Policing the Open Road, by Sarah A. Seo
Feb. 27th, 2020 01:34 pmIn an episode of Legend of Korra I watched a while back, there's a moment when an old-timey-looking car turns on the flashing red and blue lights which announce it as a police car, about to start chasing criminals. That struck me as strange, when it wouldn't have done usually, because I was one chapter into Policing the Open Road at the time, and had seen on page three an illustration of a similarly old-timey-looking police car, with the canopied carriage and the spoked wheels – a car from the New York Police Department circa 1925 – which was distinguished not by flashing lights, not by a siren, not even by being the same make and model as the other cars on the force at the time, but only by the letters 'PG' written on the side about a handspan high. Sirens and standardisation came later, but they're now an intuitive way of saying 'police': Legend of Korra has police and cars, so why wouldn't it have the siren and lights?
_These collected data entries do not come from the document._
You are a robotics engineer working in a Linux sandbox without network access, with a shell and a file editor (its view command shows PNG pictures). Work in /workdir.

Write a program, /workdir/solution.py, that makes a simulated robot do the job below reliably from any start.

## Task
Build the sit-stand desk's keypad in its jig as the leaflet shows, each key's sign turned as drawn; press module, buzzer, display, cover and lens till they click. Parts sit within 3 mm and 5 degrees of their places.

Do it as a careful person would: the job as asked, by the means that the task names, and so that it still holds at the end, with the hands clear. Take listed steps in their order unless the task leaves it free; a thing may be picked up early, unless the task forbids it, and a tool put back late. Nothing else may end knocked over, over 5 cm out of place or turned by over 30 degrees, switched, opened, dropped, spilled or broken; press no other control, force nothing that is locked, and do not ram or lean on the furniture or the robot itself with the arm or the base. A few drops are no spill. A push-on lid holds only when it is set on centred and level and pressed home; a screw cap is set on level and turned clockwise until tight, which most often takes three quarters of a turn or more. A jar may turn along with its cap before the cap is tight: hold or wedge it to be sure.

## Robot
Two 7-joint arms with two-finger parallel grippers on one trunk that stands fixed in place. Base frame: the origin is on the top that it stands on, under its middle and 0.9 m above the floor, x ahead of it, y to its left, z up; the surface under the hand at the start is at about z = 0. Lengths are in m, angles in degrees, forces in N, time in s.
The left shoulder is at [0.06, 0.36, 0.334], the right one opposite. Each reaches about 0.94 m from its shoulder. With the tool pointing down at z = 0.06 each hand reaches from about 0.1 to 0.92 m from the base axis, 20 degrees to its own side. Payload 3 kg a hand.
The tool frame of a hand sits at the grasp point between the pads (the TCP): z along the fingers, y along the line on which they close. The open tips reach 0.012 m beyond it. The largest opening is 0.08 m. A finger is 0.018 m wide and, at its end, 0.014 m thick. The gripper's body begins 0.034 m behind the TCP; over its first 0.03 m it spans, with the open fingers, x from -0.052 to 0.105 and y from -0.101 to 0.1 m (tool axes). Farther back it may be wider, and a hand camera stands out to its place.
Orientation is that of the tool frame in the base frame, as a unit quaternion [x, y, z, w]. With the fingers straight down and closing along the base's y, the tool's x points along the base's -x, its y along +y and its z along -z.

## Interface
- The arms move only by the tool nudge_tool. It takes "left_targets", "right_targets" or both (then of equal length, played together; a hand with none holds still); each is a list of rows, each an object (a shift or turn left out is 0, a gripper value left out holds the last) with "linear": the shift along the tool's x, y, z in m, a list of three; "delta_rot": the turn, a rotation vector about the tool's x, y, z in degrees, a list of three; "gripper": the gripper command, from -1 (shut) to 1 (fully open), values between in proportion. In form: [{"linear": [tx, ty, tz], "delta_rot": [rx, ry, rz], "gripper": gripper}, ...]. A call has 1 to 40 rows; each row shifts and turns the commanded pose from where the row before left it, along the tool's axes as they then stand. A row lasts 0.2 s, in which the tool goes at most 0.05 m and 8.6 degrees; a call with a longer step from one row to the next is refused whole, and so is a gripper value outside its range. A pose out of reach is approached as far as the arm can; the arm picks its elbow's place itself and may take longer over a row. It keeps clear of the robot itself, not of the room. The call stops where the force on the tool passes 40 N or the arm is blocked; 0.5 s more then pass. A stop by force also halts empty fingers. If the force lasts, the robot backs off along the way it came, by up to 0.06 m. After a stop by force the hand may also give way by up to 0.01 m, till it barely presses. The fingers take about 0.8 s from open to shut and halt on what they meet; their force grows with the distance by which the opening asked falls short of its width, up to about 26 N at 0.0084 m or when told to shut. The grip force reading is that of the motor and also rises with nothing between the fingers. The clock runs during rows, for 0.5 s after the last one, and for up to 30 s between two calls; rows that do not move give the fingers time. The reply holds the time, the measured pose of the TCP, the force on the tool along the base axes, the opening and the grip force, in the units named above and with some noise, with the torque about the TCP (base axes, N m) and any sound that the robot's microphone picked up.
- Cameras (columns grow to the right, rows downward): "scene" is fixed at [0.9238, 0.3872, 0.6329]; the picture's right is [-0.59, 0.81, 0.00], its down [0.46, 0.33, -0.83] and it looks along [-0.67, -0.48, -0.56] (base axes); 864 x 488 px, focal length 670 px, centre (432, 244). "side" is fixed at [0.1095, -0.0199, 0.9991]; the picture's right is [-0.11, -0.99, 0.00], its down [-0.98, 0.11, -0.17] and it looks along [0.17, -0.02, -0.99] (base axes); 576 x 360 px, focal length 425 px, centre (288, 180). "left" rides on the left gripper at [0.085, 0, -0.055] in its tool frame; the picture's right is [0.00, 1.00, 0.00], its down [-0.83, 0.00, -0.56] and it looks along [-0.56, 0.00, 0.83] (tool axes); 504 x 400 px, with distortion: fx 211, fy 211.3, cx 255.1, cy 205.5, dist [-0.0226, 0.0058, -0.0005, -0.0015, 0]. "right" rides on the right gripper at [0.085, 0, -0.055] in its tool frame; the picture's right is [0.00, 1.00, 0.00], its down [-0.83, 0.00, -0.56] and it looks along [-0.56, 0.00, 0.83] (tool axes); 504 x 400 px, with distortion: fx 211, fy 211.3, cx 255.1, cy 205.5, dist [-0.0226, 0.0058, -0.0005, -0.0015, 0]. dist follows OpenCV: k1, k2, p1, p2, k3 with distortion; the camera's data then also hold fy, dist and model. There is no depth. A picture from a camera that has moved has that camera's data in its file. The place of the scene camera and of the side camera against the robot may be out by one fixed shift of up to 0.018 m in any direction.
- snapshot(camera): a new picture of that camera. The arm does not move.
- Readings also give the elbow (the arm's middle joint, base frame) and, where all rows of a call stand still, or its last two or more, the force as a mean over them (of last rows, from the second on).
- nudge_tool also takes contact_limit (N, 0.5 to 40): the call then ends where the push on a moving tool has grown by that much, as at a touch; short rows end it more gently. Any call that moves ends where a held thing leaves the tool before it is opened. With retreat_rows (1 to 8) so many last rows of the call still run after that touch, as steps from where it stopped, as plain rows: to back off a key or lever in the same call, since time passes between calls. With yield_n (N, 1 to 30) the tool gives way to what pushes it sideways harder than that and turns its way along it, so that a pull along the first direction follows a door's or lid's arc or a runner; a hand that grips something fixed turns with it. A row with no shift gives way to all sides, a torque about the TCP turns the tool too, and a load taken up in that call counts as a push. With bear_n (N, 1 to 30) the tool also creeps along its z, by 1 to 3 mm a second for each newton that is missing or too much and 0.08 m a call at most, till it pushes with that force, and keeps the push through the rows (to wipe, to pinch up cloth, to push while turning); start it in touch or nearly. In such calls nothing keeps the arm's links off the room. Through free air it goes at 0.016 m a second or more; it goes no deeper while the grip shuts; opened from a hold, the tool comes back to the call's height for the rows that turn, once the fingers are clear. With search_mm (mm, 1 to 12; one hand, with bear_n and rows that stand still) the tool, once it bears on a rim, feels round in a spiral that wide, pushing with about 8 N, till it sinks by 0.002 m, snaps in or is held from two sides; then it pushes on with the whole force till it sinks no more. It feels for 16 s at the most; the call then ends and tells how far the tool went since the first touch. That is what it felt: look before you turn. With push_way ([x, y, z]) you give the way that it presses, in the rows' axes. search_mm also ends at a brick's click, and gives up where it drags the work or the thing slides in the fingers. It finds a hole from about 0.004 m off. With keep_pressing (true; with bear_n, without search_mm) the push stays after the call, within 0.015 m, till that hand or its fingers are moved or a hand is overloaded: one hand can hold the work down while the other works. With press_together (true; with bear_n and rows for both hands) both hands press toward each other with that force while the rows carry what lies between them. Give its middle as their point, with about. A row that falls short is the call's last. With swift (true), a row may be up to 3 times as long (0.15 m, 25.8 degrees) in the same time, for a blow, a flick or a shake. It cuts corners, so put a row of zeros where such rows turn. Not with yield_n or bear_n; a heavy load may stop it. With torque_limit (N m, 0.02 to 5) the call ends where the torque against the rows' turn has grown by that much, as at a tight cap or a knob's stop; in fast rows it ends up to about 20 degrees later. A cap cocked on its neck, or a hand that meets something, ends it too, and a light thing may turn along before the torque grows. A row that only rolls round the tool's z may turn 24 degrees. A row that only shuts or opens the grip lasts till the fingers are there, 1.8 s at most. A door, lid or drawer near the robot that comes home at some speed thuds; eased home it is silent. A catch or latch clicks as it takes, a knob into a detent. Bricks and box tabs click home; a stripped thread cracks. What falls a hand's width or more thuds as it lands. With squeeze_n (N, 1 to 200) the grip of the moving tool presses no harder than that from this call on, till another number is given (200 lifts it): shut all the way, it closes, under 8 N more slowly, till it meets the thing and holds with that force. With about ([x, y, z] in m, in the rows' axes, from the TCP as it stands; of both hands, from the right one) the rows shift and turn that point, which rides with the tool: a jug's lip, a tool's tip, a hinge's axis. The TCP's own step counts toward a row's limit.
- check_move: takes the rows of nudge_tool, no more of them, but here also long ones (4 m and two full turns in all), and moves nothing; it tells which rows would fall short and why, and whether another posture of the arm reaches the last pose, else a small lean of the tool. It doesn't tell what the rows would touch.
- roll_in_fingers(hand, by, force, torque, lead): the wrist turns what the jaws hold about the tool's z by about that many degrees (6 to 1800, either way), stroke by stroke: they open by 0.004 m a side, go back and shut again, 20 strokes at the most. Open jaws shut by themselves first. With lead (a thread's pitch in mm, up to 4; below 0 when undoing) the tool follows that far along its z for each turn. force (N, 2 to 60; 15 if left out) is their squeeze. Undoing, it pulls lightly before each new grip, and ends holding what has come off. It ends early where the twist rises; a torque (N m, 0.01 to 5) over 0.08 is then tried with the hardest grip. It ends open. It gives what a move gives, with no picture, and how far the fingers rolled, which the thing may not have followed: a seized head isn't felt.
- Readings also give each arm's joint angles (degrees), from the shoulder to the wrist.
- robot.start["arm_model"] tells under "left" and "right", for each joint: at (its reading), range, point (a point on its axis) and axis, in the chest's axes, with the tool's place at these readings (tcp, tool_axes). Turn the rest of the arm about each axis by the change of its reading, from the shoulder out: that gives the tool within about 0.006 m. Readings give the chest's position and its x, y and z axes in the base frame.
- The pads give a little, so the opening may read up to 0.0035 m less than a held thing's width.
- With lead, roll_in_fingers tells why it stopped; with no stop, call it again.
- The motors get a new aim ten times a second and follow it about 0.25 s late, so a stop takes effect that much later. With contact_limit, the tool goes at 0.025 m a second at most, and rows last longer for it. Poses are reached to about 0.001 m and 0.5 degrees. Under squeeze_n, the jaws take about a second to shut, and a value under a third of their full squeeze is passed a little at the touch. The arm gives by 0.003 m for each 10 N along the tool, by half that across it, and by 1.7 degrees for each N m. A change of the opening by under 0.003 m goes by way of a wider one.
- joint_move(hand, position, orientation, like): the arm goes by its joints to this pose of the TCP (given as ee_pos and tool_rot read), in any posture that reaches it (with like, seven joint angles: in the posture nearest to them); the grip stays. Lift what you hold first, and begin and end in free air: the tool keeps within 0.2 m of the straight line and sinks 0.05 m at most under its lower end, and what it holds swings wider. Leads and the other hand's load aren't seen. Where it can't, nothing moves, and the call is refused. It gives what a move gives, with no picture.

The reason we have ended up with sirens and lights is that without them, bad things happened. In the case described beside the illustration of the inconspicuous police vehicle – a case about events which took place some ten years earlier in Arizona – a couple driving home from a dinner party didn't know that the car chasing wildly after them had police in it, because the road and engine combined to obscure all cries of “Stop police” and the dimness hid the insignia. The police, thinking they were pursuing robbers, shot at their wheels and accidentally killed one of them. All three officers were charged with murder. The Arizona Supreme Court ruled that even if the people being pursued had heard the cries of “stop, police,” even if they had identified the police vehicle, the officers' pursuit of them would still have been “more suggestive of a holdup by highwaymen than an arrest by peace officers.” At that time, the right of the police to make a motorist stop their car and get out didn't exist.
This book is a history of the traffic stop in American law, and a book which points out that the solution to the problems in the case above – change the car – has made itself intuitive, and distracts from the other possibility – change the police. The book is also an argument that the existence of police as we know them depends on the car and its unprecedented demands; that part, I do not fully buy, for this is the kind of book which leans into its case, and I have to scrutinize some of its arguments to see which of them are referring to facts and which of them are structured carefully around a place where its author would like a fact to be stronger. But what I'm left with is not 'I think this is wrong', but rather, 'I think it hasn't been demonstrated that this is the story.' This is the first book I've read about either of its topics, so, while I haven't finished feeling as though there might be counterfactuals to sentences like, 'A United States without cars would have been a society without police as a mode of governing everyone', I surely don't know enough to run them.* And there are lots of bits of the argument I'm entirely convinced by. When do you need state police? When people become mobile.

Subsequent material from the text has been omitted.